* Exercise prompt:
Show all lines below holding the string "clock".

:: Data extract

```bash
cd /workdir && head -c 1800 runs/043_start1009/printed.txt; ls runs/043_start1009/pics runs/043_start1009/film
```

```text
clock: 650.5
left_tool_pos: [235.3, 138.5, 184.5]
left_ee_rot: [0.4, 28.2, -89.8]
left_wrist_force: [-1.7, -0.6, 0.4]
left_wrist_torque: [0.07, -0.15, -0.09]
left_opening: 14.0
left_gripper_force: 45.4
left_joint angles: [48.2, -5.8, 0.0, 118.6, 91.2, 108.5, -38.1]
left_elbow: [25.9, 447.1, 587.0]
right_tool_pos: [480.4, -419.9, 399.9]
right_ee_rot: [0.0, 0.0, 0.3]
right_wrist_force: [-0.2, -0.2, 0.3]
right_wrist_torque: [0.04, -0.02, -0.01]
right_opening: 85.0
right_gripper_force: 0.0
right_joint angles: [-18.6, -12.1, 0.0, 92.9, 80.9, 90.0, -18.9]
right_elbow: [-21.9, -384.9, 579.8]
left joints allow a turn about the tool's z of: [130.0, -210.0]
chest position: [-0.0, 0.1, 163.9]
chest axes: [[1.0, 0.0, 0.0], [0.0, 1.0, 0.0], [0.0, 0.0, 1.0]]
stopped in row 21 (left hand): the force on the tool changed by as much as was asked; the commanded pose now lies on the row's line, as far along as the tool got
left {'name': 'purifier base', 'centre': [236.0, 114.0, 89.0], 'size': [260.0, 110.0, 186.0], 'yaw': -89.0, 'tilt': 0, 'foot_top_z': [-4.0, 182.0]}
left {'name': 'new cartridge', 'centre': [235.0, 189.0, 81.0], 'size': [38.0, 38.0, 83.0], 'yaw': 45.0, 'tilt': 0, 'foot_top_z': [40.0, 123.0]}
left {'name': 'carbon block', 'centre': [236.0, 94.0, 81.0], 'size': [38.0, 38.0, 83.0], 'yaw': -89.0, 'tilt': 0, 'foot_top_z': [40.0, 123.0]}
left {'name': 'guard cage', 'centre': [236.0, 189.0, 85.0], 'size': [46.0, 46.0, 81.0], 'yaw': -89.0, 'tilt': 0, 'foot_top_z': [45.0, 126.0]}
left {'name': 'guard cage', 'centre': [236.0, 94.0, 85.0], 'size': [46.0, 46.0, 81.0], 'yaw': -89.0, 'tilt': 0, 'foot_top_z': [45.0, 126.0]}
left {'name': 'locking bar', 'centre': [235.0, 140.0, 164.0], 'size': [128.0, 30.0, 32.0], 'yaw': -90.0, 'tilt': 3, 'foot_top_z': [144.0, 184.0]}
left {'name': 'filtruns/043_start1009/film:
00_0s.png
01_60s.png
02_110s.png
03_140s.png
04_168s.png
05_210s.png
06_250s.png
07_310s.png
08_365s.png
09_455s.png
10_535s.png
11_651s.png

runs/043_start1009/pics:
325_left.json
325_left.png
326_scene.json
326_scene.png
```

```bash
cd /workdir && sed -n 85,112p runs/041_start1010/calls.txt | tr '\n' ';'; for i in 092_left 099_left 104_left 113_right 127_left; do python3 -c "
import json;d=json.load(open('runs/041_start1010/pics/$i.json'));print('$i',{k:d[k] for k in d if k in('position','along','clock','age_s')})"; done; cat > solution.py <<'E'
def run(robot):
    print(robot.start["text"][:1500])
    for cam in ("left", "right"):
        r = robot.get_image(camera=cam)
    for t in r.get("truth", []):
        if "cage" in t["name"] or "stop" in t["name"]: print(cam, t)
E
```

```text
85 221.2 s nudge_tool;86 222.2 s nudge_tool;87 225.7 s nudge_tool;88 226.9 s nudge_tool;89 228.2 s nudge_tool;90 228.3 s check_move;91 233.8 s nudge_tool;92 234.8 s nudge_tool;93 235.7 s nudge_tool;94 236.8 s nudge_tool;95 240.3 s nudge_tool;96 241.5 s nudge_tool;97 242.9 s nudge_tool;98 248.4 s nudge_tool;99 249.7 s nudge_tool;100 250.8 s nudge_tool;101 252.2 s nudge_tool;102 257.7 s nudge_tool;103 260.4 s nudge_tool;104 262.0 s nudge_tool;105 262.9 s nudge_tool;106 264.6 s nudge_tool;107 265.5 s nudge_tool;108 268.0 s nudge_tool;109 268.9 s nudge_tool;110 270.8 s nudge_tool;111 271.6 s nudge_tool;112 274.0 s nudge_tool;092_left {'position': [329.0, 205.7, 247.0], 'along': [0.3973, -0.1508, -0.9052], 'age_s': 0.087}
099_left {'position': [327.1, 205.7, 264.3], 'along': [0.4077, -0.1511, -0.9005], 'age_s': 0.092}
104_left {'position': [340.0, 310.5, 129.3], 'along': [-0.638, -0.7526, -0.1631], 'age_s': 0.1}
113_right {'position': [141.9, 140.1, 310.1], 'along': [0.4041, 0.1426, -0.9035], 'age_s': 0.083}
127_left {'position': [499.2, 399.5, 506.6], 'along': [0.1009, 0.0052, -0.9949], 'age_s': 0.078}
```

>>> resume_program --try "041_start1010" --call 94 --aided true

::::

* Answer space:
clock: 650.5
import json;d=json.load(open('runs/041_start1010/pics/$i.json'));print('$i',{k:d[k] for k in d if k in('position','along','clock','age_s')})"; done; cat > solution.py <<'E'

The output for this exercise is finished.